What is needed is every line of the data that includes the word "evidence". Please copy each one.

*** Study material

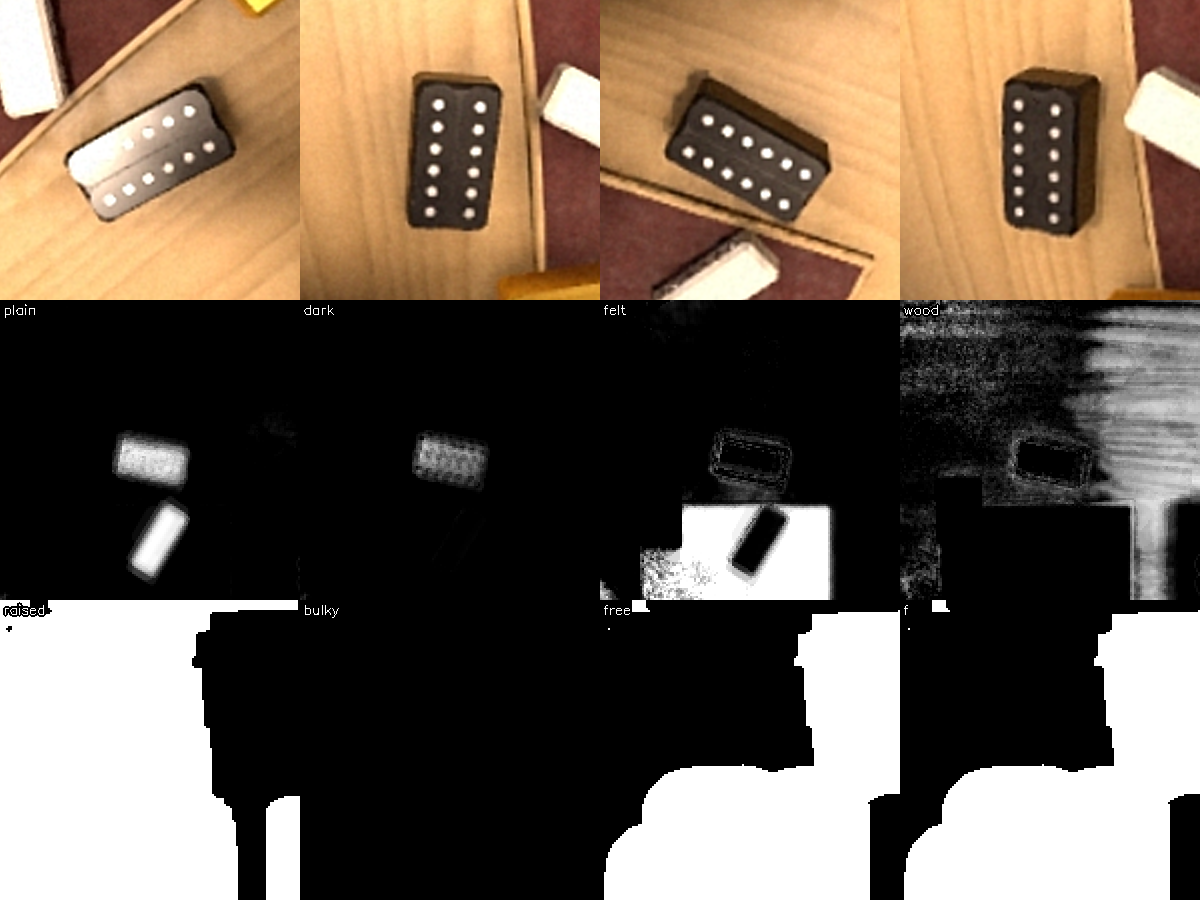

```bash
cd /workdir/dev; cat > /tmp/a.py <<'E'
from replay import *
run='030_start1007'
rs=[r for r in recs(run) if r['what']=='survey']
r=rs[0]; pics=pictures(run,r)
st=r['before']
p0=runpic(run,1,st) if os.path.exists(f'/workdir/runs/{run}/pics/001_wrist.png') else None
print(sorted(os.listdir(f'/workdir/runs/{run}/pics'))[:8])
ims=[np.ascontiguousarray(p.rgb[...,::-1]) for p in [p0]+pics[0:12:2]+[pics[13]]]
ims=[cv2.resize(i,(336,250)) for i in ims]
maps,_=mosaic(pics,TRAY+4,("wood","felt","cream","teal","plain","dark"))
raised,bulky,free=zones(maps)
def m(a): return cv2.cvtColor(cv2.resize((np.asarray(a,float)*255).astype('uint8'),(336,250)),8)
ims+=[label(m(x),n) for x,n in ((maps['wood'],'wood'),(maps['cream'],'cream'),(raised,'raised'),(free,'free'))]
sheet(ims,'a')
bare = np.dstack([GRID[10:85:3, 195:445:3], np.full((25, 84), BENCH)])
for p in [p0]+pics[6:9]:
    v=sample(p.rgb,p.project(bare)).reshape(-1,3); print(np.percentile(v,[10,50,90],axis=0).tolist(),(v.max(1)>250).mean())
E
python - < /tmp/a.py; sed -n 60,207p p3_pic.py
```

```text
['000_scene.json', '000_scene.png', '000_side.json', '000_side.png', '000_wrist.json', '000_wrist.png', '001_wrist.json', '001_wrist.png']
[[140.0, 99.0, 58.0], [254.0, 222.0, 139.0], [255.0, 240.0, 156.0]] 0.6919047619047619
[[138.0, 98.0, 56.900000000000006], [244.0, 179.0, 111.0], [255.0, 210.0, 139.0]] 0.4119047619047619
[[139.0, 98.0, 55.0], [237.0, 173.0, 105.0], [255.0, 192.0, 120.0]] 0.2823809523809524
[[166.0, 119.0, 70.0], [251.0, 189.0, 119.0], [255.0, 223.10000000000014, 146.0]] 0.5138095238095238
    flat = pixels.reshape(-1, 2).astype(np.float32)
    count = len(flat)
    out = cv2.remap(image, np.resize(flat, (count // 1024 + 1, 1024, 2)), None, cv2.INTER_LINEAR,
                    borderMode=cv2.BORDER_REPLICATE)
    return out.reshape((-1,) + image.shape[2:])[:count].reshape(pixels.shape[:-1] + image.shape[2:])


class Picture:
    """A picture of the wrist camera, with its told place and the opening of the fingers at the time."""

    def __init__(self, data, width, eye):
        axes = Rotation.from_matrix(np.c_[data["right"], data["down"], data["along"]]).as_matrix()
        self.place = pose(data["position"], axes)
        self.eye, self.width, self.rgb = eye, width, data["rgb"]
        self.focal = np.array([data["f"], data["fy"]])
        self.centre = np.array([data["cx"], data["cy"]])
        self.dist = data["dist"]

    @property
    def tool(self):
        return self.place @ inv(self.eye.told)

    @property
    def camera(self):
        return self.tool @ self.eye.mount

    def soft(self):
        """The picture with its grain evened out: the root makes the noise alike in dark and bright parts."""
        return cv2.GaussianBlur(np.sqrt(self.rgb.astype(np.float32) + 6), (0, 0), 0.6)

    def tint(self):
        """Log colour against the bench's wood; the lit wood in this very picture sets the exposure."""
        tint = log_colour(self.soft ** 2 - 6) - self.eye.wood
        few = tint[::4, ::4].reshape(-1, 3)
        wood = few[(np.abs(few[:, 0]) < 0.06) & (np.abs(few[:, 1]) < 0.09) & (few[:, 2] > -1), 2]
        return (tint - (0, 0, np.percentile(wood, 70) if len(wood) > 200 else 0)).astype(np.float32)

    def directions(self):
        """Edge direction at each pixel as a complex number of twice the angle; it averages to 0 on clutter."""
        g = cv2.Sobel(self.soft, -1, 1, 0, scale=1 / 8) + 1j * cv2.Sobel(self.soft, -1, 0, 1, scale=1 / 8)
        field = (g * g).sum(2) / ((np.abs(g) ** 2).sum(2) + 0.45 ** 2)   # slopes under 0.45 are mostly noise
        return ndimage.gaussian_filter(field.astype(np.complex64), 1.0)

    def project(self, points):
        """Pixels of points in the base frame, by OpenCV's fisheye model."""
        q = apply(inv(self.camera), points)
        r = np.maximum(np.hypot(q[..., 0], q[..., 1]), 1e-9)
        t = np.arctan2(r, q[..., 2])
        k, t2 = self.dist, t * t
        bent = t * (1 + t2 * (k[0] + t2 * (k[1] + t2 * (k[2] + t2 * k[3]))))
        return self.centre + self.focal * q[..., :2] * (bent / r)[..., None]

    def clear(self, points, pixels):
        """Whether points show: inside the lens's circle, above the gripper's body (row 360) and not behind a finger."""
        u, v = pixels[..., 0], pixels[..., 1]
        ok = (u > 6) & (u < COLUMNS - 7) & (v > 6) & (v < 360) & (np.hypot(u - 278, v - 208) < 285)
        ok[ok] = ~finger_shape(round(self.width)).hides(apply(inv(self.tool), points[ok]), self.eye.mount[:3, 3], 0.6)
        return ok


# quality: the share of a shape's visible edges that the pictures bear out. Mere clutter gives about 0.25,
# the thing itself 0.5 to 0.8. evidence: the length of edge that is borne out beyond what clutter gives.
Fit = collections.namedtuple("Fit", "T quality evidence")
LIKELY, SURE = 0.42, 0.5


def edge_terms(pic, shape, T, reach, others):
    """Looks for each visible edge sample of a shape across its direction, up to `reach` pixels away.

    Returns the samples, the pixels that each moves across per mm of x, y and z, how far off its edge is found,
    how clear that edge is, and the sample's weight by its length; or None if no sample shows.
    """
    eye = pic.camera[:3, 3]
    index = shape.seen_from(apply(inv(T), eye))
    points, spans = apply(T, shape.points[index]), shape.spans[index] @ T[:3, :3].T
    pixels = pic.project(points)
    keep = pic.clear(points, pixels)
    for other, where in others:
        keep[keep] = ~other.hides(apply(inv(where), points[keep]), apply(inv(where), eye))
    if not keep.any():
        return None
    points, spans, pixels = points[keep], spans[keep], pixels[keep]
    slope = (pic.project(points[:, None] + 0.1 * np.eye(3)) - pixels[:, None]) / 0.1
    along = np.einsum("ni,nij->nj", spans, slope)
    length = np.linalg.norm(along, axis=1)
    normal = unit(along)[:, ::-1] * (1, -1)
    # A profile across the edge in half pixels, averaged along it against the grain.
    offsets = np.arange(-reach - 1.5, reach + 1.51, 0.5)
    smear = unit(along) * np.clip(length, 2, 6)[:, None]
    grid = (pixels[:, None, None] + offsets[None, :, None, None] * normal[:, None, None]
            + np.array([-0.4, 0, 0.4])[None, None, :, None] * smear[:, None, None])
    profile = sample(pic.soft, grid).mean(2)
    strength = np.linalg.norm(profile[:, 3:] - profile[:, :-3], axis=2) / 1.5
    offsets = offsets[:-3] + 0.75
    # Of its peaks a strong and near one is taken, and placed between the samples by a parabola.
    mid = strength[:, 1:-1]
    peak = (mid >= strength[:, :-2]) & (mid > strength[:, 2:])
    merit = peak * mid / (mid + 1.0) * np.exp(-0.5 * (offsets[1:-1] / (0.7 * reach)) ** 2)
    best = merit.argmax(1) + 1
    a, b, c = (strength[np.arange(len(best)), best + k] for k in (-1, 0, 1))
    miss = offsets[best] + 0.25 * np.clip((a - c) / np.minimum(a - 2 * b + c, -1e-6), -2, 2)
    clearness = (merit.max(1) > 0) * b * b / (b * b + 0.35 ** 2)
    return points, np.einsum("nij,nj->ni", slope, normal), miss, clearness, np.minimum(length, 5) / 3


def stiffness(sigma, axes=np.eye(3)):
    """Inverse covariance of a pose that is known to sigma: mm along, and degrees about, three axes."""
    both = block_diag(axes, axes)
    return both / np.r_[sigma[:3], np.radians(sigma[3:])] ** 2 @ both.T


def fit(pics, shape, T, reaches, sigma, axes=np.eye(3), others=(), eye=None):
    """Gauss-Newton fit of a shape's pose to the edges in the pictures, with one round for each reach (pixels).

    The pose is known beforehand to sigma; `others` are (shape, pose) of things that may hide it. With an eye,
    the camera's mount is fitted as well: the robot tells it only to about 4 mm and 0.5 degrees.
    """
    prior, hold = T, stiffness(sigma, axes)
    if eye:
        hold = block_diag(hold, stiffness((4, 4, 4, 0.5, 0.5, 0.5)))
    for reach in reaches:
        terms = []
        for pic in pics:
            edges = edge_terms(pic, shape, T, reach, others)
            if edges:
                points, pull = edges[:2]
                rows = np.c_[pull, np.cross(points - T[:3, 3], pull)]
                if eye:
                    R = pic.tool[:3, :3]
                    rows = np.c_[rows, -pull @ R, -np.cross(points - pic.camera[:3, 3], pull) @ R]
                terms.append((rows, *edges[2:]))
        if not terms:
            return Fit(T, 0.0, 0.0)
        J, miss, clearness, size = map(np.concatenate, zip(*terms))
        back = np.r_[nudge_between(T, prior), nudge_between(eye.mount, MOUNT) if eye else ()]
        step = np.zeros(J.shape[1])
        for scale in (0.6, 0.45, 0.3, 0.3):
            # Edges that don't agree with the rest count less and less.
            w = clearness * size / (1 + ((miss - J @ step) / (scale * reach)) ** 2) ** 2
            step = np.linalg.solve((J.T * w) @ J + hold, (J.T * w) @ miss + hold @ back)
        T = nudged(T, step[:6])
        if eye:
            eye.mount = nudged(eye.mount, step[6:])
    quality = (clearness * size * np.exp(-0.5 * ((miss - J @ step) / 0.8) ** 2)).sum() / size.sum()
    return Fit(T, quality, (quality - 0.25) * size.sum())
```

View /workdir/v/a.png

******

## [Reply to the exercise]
# the thing itself 0.5 to 0.8. evidence: the length of edge that is borne out beyond what clutter gives.
Fit = collections.namedtuple("Fit", "T quality evidence")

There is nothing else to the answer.